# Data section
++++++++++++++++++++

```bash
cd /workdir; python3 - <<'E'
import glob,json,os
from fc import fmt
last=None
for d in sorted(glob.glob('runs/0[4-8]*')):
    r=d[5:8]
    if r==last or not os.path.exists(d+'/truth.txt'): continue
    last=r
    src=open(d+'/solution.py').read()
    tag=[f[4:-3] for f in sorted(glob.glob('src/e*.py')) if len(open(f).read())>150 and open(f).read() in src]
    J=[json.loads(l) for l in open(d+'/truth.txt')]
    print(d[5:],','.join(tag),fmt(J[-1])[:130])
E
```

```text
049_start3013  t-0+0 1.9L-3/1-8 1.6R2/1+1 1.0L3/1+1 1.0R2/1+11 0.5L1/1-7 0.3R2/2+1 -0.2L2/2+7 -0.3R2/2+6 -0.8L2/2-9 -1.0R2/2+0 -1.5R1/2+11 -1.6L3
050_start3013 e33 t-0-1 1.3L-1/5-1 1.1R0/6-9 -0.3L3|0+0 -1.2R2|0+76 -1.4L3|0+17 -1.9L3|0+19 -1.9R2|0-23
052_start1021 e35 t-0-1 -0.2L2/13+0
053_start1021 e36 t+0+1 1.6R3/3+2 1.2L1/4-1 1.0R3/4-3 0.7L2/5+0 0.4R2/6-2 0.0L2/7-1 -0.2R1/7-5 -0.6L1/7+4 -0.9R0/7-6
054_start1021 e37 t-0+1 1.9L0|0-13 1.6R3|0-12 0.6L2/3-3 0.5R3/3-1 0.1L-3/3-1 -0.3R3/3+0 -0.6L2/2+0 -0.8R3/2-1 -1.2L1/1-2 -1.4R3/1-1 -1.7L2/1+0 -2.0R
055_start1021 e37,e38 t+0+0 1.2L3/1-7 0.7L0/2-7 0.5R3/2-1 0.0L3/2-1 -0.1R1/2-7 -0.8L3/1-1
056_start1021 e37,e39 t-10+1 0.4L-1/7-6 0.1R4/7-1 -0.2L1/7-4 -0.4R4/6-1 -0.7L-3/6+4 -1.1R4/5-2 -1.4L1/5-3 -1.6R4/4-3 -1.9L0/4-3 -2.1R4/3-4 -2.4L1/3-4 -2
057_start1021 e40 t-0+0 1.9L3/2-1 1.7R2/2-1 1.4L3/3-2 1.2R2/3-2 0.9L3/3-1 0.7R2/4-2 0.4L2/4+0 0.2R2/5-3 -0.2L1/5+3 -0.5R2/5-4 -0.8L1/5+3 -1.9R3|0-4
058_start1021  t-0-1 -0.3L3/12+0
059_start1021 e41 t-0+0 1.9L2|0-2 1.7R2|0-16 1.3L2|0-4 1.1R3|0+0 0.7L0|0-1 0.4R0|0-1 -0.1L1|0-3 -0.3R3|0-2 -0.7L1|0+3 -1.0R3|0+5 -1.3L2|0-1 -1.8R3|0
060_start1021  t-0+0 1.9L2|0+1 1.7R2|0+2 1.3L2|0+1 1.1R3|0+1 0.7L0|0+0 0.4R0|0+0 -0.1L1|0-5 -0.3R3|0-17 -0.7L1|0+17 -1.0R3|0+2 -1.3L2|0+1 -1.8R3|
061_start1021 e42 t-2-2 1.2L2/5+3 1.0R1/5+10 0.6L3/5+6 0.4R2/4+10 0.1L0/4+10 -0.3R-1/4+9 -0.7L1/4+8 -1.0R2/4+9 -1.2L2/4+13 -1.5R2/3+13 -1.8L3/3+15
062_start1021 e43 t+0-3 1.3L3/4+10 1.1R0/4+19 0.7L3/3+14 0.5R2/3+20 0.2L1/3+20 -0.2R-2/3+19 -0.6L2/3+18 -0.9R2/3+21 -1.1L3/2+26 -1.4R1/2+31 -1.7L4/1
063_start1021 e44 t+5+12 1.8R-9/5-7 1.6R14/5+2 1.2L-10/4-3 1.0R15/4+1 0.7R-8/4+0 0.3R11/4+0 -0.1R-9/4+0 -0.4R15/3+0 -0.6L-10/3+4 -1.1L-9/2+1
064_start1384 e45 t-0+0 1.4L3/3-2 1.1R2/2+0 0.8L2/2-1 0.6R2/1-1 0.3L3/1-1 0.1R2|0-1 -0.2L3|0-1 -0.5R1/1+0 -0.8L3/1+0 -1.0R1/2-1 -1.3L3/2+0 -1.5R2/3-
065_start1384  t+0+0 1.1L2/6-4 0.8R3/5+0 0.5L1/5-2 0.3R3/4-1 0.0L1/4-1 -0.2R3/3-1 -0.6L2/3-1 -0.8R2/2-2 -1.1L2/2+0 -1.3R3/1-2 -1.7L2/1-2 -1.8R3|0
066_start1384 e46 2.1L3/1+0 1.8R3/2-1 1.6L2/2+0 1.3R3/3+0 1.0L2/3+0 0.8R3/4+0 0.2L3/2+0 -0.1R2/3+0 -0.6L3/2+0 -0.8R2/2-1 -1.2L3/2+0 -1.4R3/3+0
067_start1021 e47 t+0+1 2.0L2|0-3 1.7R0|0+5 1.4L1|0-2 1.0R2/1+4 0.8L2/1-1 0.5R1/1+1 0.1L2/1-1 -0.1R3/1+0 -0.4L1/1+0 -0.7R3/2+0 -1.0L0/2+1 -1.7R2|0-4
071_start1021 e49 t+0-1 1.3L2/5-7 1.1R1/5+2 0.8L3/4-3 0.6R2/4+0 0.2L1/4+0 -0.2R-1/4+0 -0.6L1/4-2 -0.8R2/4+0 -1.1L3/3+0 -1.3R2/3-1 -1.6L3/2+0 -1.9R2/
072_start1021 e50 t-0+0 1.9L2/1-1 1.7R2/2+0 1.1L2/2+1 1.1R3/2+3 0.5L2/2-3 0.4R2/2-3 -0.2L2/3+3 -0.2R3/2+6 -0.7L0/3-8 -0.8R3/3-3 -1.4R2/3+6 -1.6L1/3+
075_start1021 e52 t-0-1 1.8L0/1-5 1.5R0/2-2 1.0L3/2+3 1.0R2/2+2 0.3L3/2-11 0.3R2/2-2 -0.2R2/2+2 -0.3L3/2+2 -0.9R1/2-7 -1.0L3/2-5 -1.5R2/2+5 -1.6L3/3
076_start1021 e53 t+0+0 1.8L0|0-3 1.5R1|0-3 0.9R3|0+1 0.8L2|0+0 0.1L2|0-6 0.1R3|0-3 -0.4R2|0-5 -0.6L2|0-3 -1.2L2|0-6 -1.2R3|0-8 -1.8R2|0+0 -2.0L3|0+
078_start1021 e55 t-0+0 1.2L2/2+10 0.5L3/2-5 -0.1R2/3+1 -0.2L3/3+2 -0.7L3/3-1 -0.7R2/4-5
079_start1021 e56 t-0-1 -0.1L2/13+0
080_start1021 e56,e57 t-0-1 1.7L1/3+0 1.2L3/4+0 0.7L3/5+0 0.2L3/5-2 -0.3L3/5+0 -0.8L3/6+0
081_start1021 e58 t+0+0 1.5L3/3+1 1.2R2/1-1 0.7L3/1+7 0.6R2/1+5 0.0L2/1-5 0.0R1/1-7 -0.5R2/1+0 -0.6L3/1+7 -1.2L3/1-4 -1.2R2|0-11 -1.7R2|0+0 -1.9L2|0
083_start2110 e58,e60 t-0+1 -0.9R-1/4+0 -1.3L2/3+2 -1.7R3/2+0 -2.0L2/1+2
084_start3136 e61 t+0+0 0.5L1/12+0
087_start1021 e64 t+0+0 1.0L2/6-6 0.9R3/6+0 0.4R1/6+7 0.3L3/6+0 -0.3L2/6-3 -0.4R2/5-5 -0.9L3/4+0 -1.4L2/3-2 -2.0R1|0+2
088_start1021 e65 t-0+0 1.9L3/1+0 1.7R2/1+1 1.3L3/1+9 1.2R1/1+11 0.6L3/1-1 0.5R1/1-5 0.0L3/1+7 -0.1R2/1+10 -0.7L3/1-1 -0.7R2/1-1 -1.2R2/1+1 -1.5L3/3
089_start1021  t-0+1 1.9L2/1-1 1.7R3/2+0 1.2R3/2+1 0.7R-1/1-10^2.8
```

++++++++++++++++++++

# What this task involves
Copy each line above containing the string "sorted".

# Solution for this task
for d in sorted(glob.glob('runs/0[4-8]*')):
    tag=[f[4:-3] for f in sorted(glob.glob('src/e*.py')) if len(open(f).read())>150 and open(f).read() in src]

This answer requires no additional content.